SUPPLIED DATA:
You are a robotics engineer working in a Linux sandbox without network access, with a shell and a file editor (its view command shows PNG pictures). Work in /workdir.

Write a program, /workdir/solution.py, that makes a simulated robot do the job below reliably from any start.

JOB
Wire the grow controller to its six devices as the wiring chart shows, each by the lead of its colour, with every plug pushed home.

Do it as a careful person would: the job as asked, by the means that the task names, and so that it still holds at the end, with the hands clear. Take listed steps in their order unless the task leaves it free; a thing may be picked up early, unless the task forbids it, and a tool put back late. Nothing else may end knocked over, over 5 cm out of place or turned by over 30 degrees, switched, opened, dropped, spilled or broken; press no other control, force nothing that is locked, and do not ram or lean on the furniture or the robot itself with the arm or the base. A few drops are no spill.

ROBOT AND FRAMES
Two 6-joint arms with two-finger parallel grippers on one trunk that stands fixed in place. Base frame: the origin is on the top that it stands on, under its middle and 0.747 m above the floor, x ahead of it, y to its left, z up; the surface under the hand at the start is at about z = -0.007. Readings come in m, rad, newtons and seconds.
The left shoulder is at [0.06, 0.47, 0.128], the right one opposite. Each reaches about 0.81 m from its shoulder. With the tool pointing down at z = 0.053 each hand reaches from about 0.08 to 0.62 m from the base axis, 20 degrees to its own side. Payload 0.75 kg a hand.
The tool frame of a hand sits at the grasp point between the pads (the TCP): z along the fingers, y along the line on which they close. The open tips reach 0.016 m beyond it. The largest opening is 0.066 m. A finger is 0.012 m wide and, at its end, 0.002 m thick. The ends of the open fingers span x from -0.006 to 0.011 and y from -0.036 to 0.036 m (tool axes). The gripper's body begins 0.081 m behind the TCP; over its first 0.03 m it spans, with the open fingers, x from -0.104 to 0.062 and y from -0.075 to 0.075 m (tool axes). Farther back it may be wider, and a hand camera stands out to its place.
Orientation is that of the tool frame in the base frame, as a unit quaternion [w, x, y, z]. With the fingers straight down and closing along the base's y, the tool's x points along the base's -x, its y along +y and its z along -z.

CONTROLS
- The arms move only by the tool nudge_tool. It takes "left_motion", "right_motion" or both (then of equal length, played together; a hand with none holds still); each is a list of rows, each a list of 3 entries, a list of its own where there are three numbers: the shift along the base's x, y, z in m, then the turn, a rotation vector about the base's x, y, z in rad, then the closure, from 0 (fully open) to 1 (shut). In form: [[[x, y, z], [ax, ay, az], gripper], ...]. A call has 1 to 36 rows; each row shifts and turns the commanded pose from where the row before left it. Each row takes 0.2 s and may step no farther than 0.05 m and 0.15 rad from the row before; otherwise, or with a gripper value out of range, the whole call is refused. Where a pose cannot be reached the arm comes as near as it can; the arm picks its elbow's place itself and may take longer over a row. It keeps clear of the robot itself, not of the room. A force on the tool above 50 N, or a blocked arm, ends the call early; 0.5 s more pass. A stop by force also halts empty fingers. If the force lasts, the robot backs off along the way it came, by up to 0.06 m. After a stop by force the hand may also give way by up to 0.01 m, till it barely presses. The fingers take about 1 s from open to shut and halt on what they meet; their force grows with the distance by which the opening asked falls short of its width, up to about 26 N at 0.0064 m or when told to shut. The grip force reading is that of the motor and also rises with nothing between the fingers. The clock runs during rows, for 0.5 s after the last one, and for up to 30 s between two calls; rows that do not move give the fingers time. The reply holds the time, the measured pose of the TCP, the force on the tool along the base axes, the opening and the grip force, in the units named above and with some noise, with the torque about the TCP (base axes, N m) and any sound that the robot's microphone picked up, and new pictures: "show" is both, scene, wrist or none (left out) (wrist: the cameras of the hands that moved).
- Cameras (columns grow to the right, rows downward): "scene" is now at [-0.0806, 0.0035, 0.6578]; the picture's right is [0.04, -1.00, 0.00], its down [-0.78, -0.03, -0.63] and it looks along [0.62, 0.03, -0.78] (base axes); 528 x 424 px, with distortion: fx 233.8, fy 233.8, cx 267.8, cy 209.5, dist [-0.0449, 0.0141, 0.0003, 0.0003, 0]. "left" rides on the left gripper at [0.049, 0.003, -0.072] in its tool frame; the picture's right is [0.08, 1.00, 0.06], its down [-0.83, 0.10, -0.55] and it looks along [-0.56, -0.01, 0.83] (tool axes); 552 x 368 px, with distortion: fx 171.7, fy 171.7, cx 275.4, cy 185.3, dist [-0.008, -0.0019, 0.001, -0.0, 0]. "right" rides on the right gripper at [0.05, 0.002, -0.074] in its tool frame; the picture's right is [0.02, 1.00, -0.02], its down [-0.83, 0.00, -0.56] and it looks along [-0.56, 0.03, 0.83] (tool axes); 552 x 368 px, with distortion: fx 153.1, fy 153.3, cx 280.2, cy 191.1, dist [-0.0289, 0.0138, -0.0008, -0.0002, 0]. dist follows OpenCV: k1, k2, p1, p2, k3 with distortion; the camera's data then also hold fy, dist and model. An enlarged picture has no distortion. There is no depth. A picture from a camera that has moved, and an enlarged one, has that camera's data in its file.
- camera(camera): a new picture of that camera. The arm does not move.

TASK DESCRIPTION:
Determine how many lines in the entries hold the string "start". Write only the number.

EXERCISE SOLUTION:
2